FoxP3 gene expression and regulatory Tcells

The biological and medical relevance of regulatory T-cells to modulate immune responses was discovered recently due to cell-transfer experiments in mice. Based on the initial study, a number of reports confirm now that regulatory T cells play an important role in induction and regulation of immunological tolerance. However, at the present there is 1) no clear marker available for this type of cells, 2) little is known how they recognize own and extrinsic antigens and transmit the immune dampening information to other cells of the immune system, and 3) there is also completely uncovered yet the molecular mechanism responsible for their development and differentiation. The very recent discovery that the transcription factor Foxp3 (Forkhead box protein 3) is selectively upregulated on regulatory T cells was an essential step in their characterization. Thus, to date Foxp3 is the most specific marker to discriminate regulatory T-cells.

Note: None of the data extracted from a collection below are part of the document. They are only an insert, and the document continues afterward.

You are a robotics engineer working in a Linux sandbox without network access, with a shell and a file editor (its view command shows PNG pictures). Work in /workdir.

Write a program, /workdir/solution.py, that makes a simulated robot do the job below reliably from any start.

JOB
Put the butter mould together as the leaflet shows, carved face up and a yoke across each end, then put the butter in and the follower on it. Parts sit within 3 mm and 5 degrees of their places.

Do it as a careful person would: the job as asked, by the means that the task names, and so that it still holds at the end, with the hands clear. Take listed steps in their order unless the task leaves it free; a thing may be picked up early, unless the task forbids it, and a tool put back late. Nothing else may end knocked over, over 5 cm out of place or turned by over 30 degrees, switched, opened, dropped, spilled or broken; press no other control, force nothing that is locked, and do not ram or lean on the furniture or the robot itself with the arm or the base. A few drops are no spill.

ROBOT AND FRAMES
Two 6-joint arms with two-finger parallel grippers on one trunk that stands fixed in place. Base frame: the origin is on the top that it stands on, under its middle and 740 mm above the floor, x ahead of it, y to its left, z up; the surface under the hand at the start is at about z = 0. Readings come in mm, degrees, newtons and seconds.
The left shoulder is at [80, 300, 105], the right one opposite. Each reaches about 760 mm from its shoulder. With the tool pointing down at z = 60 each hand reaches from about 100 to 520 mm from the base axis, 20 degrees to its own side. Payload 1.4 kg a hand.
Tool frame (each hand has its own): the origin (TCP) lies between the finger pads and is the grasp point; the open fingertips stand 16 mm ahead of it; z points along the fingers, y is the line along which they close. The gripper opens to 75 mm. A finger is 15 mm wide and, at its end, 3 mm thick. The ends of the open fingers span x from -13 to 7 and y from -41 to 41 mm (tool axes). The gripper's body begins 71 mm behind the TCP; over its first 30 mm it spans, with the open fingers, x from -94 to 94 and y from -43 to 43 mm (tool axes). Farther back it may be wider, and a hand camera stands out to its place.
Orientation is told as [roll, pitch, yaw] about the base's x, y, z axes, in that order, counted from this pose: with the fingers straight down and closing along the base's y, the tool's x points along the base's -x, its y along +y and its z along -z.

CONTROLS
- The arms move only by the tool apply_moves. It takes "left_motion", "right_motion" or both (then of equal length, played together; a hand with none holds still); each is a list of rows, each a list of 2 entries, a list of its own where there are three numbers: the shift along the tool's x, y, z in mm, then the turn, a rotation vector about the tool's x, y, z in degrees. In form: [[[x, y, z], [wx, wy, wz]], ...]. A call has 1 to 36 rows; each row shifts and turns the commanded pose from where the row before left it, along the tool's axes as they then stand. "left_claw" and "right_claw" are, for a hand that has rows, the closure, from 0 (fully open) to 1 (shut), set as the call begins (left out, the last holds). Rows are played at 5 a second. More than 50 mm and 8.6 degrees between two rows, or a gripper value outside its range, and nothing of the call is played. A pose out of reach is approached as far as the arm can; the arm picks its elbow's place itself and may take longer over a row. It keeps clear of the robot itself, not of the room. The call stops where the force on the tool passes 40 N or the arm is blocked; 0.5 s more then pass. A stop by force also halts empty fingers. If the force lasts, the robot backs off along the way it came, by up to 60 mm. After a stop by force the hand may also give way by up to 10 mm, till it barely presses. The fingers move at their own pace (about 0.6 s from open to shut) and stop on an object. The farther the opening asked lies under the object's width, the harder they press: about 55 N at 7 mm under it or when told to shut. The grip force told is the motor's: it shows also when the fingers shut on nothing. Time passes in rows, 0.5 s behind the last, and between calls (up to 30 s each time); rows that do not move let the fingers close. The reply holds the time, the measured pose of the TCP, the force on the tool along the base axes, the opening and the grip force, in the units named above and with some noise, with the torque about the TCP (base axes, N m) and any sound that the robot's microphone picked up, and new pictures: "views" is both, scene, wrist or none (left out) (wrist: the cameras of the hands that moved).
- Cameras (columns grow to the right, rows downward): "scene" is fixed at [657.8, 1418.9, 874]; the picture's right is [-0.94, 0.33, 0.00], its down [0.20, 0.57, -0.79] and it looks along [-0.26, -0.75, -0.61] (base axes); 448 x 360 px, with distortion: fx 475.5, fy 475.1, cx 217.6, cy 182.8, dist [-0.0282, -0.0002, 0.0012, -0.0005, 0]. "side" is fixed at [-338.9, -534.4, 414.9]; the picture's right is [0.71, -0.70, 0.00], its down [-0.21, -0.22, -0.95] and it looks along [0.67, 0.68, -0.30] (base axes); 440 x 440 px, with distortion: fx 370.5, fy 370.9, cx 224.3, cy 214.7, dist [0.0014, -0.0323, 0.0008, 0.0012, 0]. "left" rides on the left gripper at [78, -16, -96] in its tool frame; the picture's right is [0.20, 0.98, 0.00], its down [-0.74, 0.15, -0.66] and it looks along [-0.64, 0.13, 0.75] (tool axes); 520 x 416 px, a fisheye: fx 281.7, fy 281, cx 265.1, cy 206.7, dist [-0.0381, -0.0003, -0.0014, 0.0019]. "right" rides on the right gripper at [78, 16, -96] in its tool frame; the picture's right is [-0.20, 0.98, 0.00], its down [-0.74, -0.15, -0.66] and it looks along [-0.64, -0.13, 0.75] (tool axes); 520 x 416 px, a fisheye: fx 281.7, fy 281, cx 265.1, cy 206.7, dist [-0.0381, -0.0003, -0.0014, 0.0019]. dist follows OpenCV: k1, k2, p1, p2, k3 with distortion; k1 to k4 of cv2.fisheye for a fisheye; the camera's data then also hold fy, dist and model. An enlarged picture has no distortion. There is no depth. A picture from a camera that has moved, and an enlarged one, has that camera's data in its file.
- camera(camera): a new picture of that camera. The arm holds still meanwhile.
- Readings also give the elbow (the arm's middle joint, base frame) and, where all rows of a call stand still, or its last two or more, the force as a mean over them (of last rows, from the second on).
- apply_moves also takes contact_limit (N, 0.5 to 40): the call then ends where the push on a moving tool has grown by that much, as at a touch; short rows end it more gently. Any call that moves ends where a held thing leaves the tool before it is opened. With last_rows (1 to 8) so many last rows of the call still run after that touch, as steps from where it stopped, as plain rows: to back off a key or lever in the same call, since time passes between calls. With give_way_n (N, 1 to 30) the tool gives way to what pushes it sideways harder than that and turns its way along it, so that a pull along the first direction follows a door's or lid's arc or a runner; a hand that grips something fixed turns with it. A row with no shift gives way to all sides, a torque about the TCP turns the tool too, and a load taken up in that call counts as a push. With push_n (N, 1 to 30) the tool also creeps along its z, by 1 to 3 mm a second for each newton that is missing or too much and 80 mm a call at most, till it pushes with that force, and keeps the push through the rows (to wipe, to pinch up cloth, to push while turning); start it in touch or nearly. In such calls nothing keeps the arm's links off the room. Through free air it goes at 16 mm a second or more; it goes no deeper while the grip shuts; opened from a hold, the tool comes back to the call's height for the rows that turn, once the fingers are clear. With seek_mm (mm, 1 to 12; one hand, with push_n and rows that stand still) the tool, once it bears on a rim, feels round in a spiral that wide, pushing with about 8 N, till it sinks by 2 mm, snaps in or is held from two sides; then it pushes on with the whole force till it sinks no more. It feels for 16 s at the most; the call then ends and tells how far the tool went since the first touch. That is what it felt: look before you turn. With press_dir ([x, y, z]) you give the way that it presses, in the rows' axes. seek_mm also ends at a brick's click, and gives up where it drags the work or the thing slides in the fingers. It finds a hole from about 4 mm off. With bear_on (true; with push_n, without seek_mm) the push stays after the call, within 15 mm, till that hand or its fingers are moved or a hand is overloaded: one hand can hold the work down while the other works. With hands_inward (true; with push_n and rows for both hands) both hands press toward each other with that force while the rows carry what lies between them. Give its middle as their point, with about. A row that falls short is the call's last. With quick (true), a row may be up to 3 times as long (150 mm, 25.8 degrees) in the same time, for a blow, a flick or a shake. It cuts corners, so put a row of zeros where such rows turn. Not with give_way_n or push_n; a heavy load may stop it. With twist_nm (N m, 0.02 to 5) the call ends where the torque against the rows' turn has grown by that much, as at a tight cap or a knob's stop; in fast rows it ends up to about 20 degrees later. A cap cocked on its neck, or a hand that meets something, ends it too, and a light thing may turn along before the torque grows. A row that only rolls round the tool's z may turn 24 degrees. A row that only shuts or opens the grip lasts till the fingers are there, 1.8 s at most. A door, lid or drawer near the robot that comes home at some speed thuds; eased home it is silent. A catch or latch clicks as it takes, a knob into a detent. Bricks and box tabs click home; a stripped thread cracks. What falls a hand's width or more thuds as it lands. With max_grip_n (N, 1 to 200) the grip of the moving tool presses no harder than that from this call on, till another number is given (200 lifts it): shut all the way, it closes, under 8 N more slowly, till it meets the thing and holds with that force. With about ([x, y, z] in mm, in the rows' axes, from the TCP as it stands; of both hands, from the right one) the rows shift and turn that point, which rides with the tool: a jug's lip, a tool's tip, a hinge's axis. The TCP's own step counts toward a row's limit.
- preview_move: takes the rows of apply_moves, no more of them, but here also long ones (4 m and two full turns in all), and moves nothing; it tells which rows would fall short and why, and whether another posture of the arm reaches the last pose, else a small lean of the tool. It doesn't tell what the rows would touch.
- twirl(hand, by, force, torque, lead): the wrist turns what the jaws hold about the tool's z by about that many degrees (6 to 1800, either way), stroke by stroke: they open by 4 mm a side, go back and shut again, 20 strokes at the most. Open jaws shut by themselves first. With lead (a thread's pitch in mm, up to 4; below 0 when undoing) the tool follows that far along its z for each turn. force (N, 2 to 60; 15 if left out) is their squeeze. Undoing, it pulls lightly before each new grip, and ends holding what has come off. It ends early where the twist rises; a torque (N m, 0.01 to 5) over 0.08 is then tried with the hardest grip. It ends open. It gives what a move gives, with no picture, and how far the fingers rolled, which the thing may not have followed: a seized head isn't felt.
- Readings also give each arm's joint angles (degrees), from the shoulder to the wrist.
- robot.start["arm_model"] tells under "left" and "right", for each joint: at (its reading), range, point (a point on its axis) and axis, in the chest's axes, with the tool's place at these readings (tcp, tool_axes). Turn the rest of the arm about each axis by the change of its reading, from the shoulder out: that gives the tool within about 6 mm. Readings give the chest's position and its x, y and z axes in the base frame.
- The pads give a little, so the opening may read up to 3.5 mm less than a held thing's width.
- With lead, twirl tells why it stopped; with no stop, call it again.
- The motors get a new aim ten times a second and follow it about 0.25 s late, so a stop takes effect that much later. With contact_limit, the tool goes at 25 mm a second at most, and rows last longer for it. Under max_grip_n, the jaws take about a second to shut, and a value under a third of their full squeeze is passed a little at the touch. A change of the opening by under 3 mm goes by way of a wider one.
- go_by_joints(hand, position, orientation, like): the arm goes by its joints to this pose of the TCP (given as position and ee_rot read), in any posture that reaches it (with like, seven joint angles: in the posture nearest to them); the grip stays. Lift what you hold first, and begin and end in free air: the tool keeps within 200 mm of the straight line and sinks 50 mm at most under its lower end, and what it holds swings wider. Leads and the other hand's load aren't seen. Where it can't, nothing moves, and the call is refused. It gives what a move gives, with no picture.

Furthermore, upon over-expression of Foxp3 naive T cells acquire the negative regulating phenotype indicating that Foxp3 is not a mere marker but plays a critical role in this negative regulating immune process. Despite the relevance of Foxp3, there is still less knowledge about its own regulation. Based on bioinformatic data we will select candidates for the human FOXP3 promoter. Cloned fragments will be checked in reporter-gene assays to investigate regulatory elements. Furthermore, we will examine transcription factors involved in Foxp3 gene expression by electro-mobility shift assays. Finally, we intend to uncover Foxp3 downstream targets by the chromatin-immuno-precipitation method and an ultra-sensitive advanced imaging system. Examination of the promoter, upstream genes involved in its activation as well as potential Foxp3 targets will lead to further knowledge concerning T-cell polarization and accessibility to this important cell type of the adaptive immune system.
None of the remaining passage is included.